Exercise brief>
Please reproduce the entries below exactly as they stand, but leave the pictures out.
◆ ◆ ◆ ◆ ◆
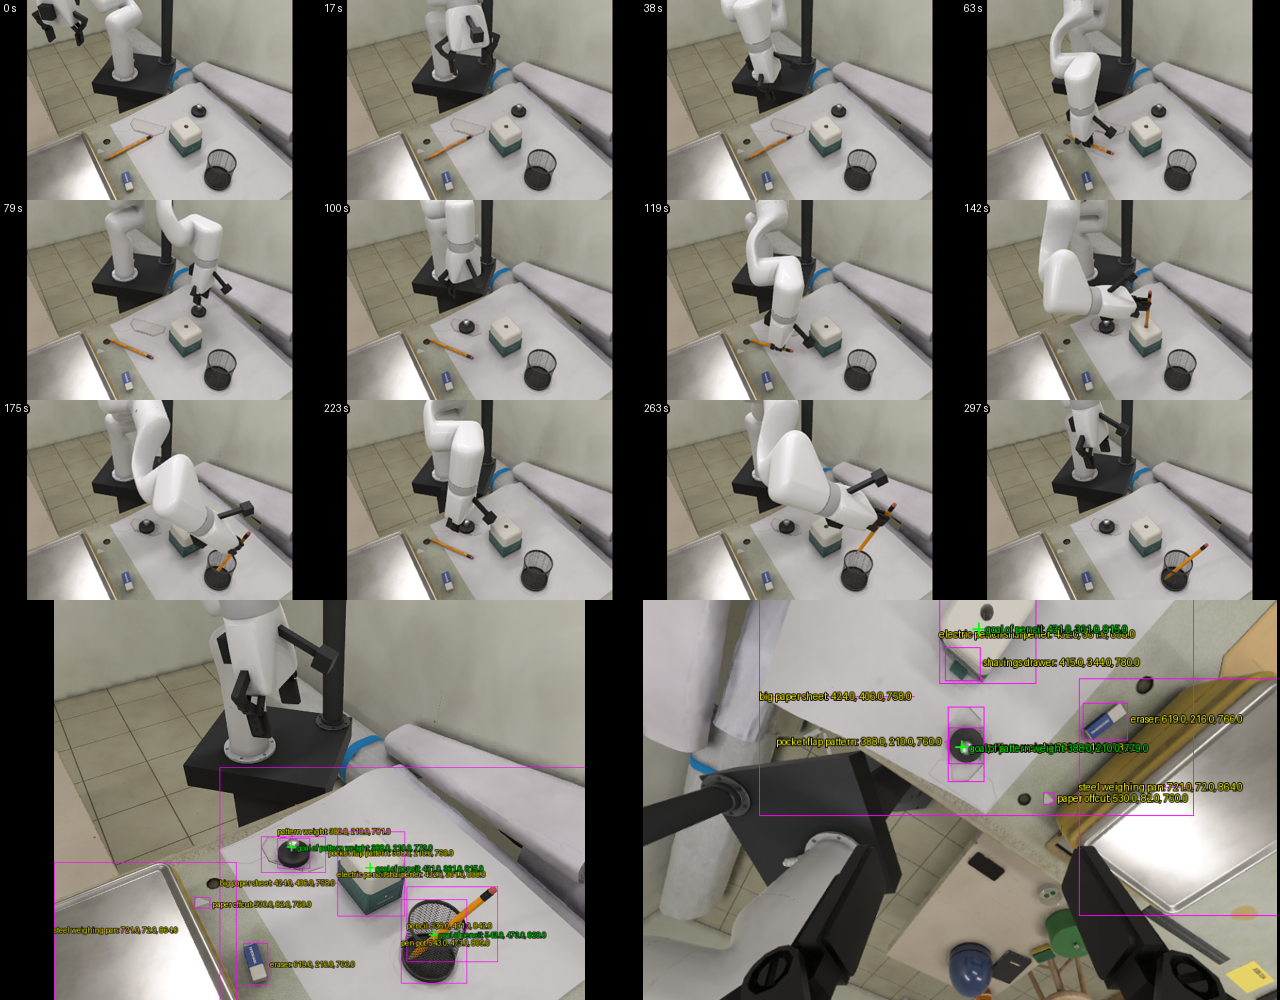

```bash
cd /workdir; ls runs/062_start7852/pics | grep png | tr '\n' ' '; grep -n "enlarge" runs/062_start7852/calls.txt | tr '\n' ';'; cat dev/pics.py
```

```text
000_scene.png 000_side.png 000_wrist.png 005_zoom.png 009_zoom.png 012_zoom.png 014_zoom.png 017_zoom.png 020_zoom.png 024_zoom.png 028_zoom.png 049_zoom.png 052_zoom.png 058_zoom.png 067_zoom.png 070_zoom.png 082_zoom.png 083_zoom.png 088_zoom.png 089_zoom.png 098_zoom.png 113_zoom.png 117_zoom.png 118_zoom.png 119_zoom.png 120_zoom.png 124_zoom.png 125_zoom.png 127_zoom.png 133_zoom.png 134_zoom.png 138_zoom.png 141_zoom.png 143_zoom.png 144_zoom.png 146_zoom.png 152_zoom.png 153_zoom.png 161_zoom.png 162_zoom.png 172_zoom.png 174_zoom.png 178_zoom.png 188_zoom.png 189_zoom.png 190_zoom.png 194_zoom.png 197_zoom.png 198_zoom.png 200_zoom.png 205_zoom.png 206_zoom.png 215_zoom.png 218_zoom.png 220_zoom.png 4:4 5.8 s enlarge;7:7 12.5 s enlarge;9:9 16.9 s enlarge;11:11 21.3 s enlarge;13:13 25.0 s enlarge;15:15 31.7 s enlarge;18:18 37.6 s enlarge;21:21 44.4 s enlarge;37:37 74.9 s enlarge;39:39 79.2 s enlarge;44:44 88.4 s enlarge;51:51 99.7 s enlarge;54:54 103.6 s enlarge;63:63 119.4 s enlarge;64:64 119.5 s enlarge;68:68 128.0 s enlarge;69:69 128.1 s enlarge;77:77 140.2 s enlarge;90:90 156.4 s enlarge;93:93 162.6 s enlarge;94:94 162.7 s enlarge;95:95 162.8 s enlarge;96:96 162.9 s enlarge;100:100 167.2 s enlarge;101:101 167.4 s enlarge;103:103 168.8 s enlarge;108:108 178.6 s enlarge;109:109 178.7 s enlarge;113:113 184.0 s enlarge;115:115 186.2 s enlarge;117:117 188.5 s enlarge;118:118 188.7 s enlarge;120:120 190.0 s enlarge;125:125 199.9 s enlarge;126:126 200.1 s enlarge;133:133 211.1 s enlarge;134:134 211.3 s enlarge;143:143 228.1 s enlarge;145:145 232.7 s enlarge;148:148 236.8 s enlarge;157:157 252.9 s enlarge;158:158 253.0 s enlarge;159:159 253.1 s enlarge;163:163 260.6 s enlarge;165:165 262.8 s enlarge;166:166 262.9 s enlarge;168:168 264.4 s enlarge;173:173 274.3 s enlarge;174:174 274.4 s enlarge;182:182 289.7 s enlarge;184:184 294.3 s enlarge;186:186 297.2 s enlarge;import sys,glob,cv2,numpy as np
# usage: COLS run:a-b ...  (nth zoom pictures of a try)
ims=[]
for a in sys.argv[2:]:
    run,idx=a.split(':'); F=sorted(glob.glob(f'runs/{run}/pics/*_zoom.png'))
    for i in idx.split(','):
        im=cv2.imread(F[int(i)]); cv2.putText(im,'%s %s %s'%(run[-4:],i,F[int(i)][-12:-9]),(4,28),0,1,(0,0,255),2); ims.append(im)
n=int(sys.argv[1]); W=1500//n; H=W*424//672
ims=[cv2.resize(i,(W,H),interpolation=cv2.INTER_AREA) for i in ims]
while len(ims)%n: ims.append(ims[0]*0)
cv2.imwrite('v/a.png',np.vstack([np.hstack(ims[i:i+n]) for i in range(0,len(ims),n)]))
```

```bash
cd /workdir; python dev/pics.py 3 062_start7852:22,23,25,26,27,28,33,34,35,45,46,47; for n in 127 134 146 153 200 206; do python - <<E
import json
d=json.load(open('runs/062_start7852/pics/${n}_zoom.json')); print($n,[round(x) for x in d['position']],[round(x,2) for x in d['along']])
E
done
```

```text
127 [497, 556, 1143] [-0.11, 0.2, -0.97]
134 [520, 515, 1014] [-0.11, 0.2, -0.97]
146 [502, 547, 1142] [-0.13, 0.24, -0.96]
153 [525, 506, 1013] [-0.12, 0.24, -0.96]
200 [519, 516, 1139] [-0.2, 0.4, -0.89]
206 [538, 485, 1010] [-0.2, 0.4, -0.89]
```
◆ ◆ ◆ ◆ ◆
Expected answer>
```bash
cd /workdir; ls runs/062_start7852/pics | grep png | tr '\n' ' '; grep -n "enlarge" runs/062_start7852/calls.txt | tr '\n' ';'; cat dev/pics.py
```

```text
000_scene.png 000_side.png 000_wrist.png 005_zoom.png 009_zoom.png 012_zoom.png 014_zoom.png 017_zoom.png 020_zoom.png 024_zoom.png 028_zoom.png 049_zoom.png 052_zoom.png 058_zoom.png 067_zoom.png 070_zoom.png 082_zoom.png 083_zoom.png 088_zoom.png 089_zoom.png 098_zoom.png 113_zoom.png 117_zoom.png 118_zoom.png 119_zoom.png 120_zoom.png 124_zoom.png 125_zoom.png 127_zoom.png 133_zoom.png 134_zoom.png 138_zoom.png 141_zoom.png 143_zoom.png 144_zoom.png 146_zoom.png 152_zoom.png 153_zoom.png 161_zoom.png 162_zoom.png 172_zoom.png 174_zoom.png 178_zoom.png 188_zoom.png 189_zoom.png 190_zoom.png 194_zoom.png 197_zoom.png 198_zoom.png 200_zoom.png 205_zoom.png 206_zoom.png 215_zoom.png 218_zoom.png 220_zoom.png 4:4 5.8 s enlarge;7:7 12.5 s enlarge;9:9 16.9 s enlarge;11:11 21.3 s enlarge;13:13 25.0 s enlarge;15:15 31.7 s enlarge;18:18 37.6 s enlarge;21:21 44.4 s enlarge;37:37 74.9 s enlarge;39:39 79.2 s enlarge;44:44 88.4 s enlarge;51:51 99.7 s enlarge;54:54 103.6 s enlarge;63:63 119.4 s enlarge;64:64 119.5 s enlarge;68:68 128.0 s enlarge;69:69 128.1 s enlarge;77:77 140.2 s enlarge;90:90 156.4 s enlarge;93:93 162.6 s enlarge;94:94 162.7 s enlarge;95:95 162.8 s enlarge;96:96 162.9 s enlarge;100:100 167.2 s enlarge;101:101 167.4 s enlarge;103:103 168.8 s enlarge;108:108 178.6 s enlarge;109:109 178.7 s enlarge;113:113 184.0 s enlarge;115:115 186.2 s enlarge;117:117 188.5 s enlarge;118:118 188.7 s enlarge;120:120 190.0 s enlarge;125:125 199.9 s enlarge;126:126 200.1 s enlarge;133:133 211.1 s enlarge;134:134 211.3 s enlarge;143:143 228.1 s enlarge;145:145 232.7 s enlarge;148:148 236.8 s enlarge;157:157 252.9 s enlarge;158:158 253.0 s enlarge;159:159 253.1 s enlarge;163:163 260.6 s enlarge;165:165 262.8 s enlarge;166:166 262.9 s enlarge;168:168 264.4 s enlarge;173:173 274.3 s enlarge;174:174 274.4 s enlarge;182:182 289.7 s enlarge;184:184 294.3 s enlarge;186:186 297.2 s enlarge;import sys,glob,cv2,numpy as np
# usage: COLS run:a-b ...  (nth zoom pictures of a try)
ims=[]
for a in sys.argv[2:]:
    run,idx=a.split(':'); F=sorted(glob.glob(f'runs/{run}/pics/*_zoom.png'))
    for i in idx.split(','):
        im=cv2.imread(F[int(i)]); cv2.putText(im,'%s %s %s'%(run[-4:],i,F[int(i)][-12:-9]),(4,28),0,1,(0,0,255),2); ims.append(im)
n=int(sys.argv[1]); W=1500//n; H=W*424//672
ims=[cv2.resize(i,(W,H),interpolation=cv2.INTER_AREA) for i in ims]
while len(ims)%n: ims.append(ims[0]*0)
cv2.imwrite('v/a.png',np.vstack([np.hstack(ims[i:i+n]) for i in range(0,len(ims),n)]))
```

```bash
cd /workdir; python dev/pics.py 3 062_start7852:22,23,25,26,27,28,33,34,35,45,46,47; for n in 127 134 146 153 200 206; do python - <<E
import json
d=json.load(open('runs/062_start7852/pics/${n}_zoom.json')); print($n,[round(x) for x in d['position']],[round(x,2) for x in d['along']])
E
done
```

```text
127 [497, 556, 1143] [-0.11, 0.2, -0.97]
134 [520, 515, 1014] [-0.11, 0.2, -0.97]
146 [502, 547, 1142] [-0.13, 0.24, -0.96]
153 [525, 506, 1013] [-0.12, 0.24, -0.96]
200 [519, 516, 1139] [-0.2, 0.4, -0.89]
206 [538, 485, 1010] [-0.2, 0.4, -0.89]
```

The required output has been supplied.